Het bestreden besluit kan derhalve, als te zijn voorbereid en genomen in strijd met het zorgvuldigheidsbeginsel, in rechte geen stand houden. De aangevallen uitspraak, waarbij het beroep tegen dat besluit ongegrond is verklaard, dient eveneens te worden vernietigd.
Ter voorlichting van appellante, in het bijzonder ter voorkoming van ongerechtvaardigde verwachtingen, wil de Raad ten slotte niet nalaten op te merken dat het bovenstaande niet zonder meer betekent dat appellante per de datum in geding recht kan doen gelden op een hogere WAO-uitkering. Het staat gedaagde in beginsel vrij om aan de hand van een nader in te stellen, wel als voldoende diepgaand en zorgvuldig aan te merken, onderzoek de geschiktheid van de gebruikte functies alsnog aan te tonen. Voorts staat het gedaagde, indien hij daarin niet (of niet voor alle drie de functies) zou slagen, eveneens vrij - nu het hier immers gaat om een beoordeling van de aanspraak van appellante op uitkering per het einde van de wettelijke wachttijd van 52 weken - om alsnog andere, wel passende, functies te selecteren en die te gebruiken als (aanvulling op de) schattingsgrondslag.

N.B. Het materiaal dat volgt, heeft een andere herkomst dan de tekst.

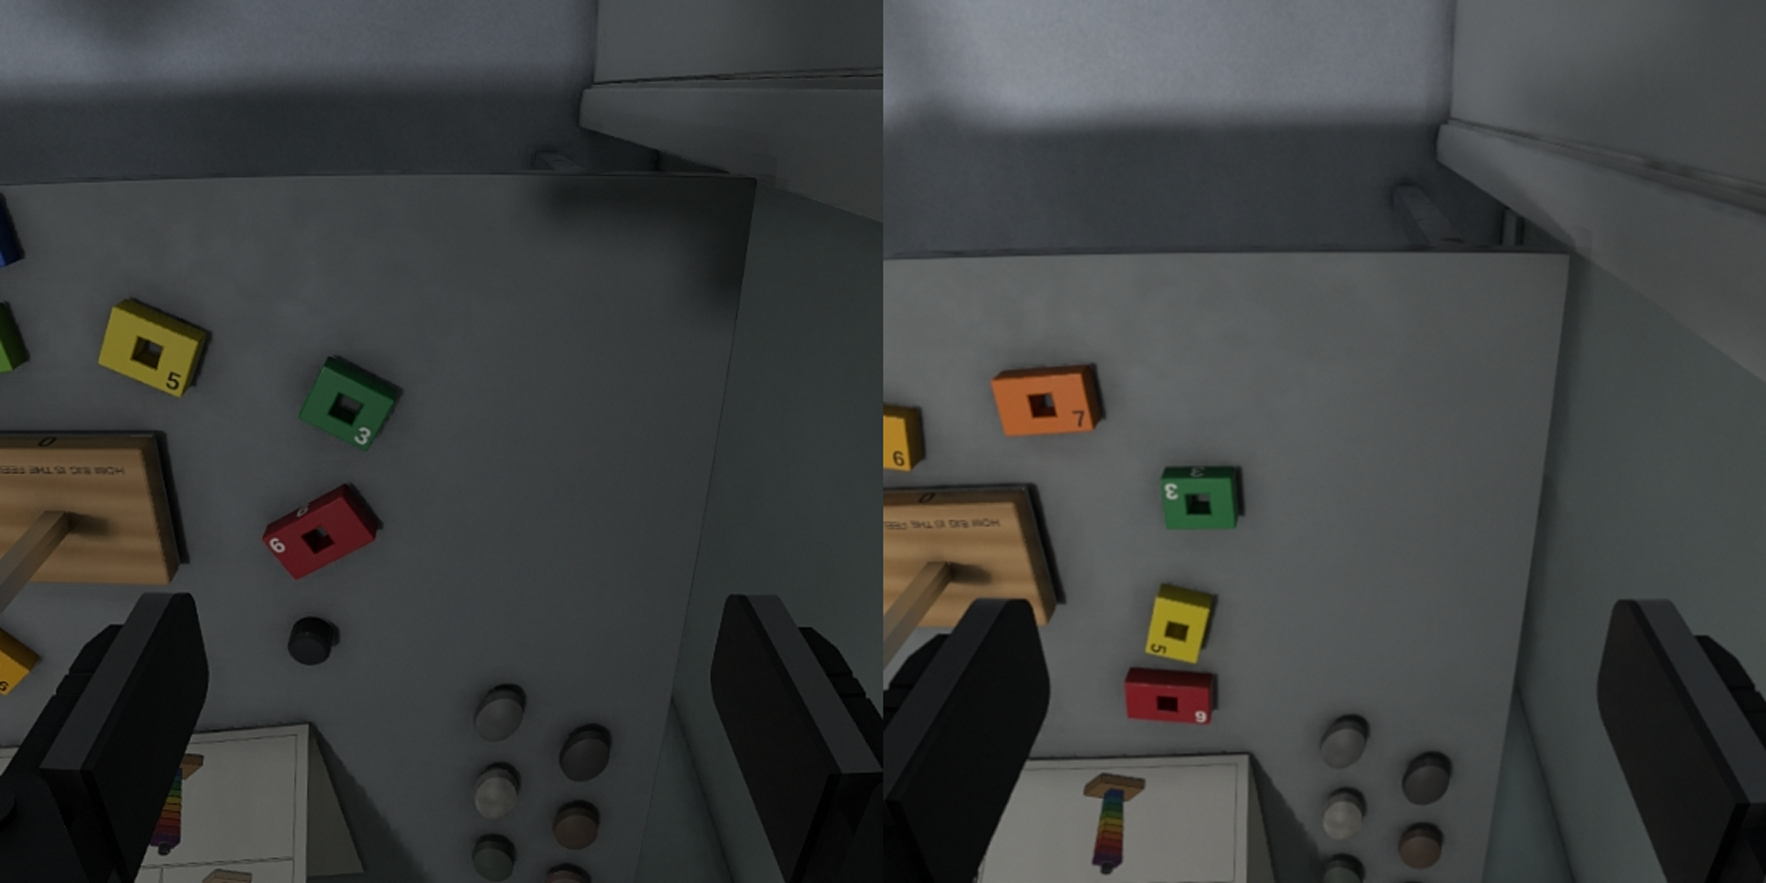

De Raad acht termen aanwezig om op grond van artikel 8:75 van de Algemene wet bestuursrecht gedaagde te veroordelen in de proceskosten van appellante in beroep en in hoger beroep. Deze kosten worden begroot op € 644, - voor verleende rechtsbijstand in eerste aanleg en op € 322, - voor verleende rechtsbijstand in hoger beroep.
De Raad beslist als volgt.
De Centrale Raad van Beroep,
Vernietigt de aangevallen uitspraak;
Verklaart het beroep tegen het bestreden besluit gegrond en vernietigt dat besluit;
Bepaalt dat gedaagde een nieuw besluit op bezwaar neemt met inachtneming van deze uitspraak;
Veroordeelt gedaagde in de proceskosten van appellante in eerste aanleg en in hoger beroep tot een bedrag groot € 966 -, te betalen door het Uitvoeringsinstituut werknemersverzekeringen;
Bepaalt dat het Uitvoeringsinstituut werknemersverzekeringen aan appellante het betaalde griffierecht van € 114,23 vergoedt.
Aldus gegeven door mr. J.W. Schuttel als voorzitter en mr. C.W.J. Schoor en mr. F.J.L. Pennings als leden, in tegen- woordigheid van H.H.M. Ho als griffier en uitgesproken in het openbaar op 29 maart 2005.